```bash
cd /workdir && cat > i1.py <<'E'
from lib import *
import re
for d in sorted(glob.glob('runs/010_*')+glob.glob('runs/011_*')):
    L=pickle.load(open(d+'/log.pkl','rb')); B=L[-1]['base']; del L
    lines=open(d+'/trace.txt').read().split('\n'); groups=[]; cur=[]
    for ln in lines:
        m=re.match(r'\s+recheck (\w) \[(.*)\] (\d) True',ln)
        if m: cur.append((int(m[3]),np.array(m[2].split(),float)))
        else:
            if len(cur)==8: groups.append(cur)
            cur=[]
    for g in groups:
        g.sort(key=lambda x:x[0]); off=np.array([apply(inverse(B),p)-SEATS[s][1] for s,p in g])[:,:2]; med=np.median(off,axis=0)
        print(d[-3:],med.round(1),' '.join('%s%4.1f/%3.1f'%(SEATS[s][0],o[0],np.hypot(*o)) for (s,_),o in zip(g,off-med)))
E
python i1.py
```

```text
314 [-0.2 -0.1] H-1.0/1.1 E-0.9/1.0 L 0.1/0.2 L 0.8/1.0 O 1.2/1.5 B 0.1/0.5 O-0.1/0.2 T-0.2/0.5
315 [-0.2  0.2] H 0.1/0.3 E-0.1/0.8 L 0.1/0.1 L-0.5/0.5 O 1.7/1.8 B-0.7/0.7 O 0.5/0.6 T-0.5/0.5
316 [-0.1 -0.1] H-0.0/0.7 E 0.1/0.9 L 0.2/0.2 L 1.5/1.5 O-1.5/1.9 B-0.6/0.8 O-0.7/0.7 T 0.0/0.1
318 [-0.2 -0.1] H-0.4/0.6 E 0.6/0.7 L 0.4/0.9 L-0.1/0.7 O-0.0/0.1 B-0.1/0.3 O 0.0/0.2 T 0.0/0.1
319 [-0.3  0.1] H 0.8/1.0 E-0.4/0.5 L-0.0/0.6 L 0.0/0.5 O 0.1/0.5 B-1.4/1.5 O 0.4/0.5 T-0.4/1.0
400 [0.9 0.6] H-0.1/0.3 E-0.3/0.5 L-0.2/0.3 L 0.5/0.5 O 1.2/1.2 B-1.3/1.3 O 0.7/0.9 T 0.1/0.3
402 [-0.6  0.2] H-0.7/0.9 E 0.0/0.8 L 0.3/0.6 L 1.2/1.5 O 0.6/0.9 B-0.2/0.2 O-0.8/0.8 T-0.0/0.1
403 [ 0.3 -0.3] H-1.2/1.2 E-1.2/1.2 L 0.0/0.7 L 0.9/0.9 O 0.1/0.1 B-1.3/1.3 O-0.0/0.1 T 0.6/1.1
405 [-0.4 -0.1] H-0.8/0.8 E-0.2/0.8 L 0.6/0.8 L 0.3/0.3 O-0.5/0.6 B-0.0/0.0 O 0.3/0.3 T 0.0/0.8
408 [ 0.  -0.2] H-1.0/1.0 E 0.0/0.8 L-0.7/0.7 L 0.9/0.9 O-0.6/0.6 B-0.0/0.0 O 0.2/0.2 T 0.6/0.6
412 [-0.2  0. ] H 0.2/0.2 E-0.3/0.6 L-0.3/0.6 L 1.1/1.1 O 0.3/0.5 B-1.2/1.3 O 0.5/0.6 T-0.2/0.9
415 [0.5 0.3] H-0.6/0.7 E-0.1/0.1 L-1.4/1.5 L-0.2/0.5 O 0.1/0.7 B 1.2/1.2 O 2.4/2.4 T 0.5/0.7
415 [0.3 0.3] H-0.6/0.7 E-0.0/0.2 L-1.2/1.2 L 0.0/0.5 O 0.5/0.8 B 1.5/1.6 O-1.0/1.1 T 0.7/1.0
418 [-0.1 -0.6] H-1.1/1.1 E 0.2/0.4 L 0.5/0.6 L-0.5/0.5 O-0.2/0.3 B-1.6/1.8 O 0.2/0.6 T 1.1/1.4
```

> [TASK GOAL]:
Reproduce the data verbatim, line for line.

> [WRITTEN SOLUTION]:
```bash
cd /workdir && cat > i1.py <<'E'
from lib import *
import re
for d in sorted(glob.glob('runs/010_*')+glob.glob('runs/011_*')):
    L=pickle.load(open(d+'/log.pkl','rb')); B=L[-1]['base']; del L
    lines=open(d+'/trace.txt').read().split('\n'); groups=[]; cur=[]
    for ln in lines:
        m=re.match(r'\s+recheck (\w) \[(.*)\] (\d) True',ln)
        if m: cur.append((int(m[3]),np.array(m[2].split(),float)))
        else:
            if len(cur)==8: groups.append(cur)
            cur=[]
    for g in groups:
        g.sort(key=lambda x:x[0]); off=np.array([apply(inverse(B),p)-SEATS[s][1] for s,p in g])[:,:2]; med=np.median(off,axis=0)
        print(d[-3:],med.round(1),' '.join('%s%4.1f/%3.1f'%(SEATS[s][0],o[0],np.hypot(*o)) for (s,_),o in zip(g,off-med)))
E
python i1.py
```

```text
314 [-0.2 -0.1] H-1.0/1.1 E-0.9/1.0 L 0.1/0.2 L 0.8/1.0 O 1.2/1.5 B 0.1/0.5 O-0.1/0.2 T-0.2/0.5
315 [-0.2  0.2] H 0.1/0.3 E-0.1/0.8 L 0.1/0.1 L-0.5/0.5 O 1.7/1.8 B-0.7/0.7 O 0.5/0.6 T-0.5/0.5
316 [-0.1 -0.1] H-0.0/0.7 E 0.1/0.9 L 0.2/0.2 L 1.5/1.5 O-1.5/1.9 B-0.6/0.8 O-0.7/0.7 T 0.0/0.1
318 [-0.2 -0.1] H-0.4/0.6 E 0.6/0.7 L 0.4/0.9 L-0.1/0.7 O-0.0/0.1 B-0.1/0.3 O 0.0/0.2 T 0.0/0.1
319 [-0.3  0.1] H 0.8/1.0 E-0.4/0.5 L-0.0/0.6 L 0.0/0.5 O 0.1/0.5 B-1.4/1.5 O 0.4/0.5 T-0.4/1.0
400 [0.9 0.6] H-0.1/0.3 E-0.3/0.5 L-0.2/0.3 L 0.5/0.5 O 1.2/1.2 B-1.3/1.3 O 0.7/0.9 T 0.1/0.3
402 [-0.6  0.2] H-0.7/0.9 E 0.0/0.8 L 0.3/0.6 L 1.2/1.5 O 0.6/0.9 B-0.2/0.2 O-0.8/0.8 T-0.0/0.1
403 [ 0.3 -0.3] H-1.2/1.2 E-1.2/1.2 L 0.0/0.7 L 0.9/0.9 O 0.1/0.1 B-1.3/1.3 O-0.0/0.1 T 0.6/1.1
405 [-0.4 -0.1] H-0.8/0.8 E-0.2/0.8 L 0.6/0.8 L 0.3/0.3 O-0.5/0.6 B-0.0/0.0 O 0.3/0.3 T 0.0/0.8
408 [ 0.  -0.2] H-1.0/1.0 E 0.0/0.8 L-0.7/0.7 L 0.9/0.9 O-0.6/0.6 B-0.0/0.0 O 0.2/0.2 T 0.6/0.6
412 [-0.2  0. ] H 0.2/0.2 E-0.3/0.6 L-0.3/0.6 L 1.1/1.1 O 0.3/0.5 B-1.2/1.3 O 0.5/0.6 T-0.2/0.9
415 [0.5 0.3] H-0.6/0.7 E-0.1/0.1 L-1.4/1.5 L-0.2/0.5 O 0.1/0.7 B 1.2/1.2 O 2.4/2.4 T 0.5/0.7
415 [0.3 0.3] H-0.6/0.7 E-0.0/0.2 L-1.2/1.2 L 0.0/0.5 O 0.5/0.8 B 1.5/1.6 O-1.0/1.1 T 0.7/1.0
418 [-0.1 -0.6] H-1.1/1.1 E 0.2/0.4 L 0.5/0.6 L-0.5/0.5 O-0.2/0.3 B-1.6/1.8 O 0.2/0.6 T 1.1/1.4
```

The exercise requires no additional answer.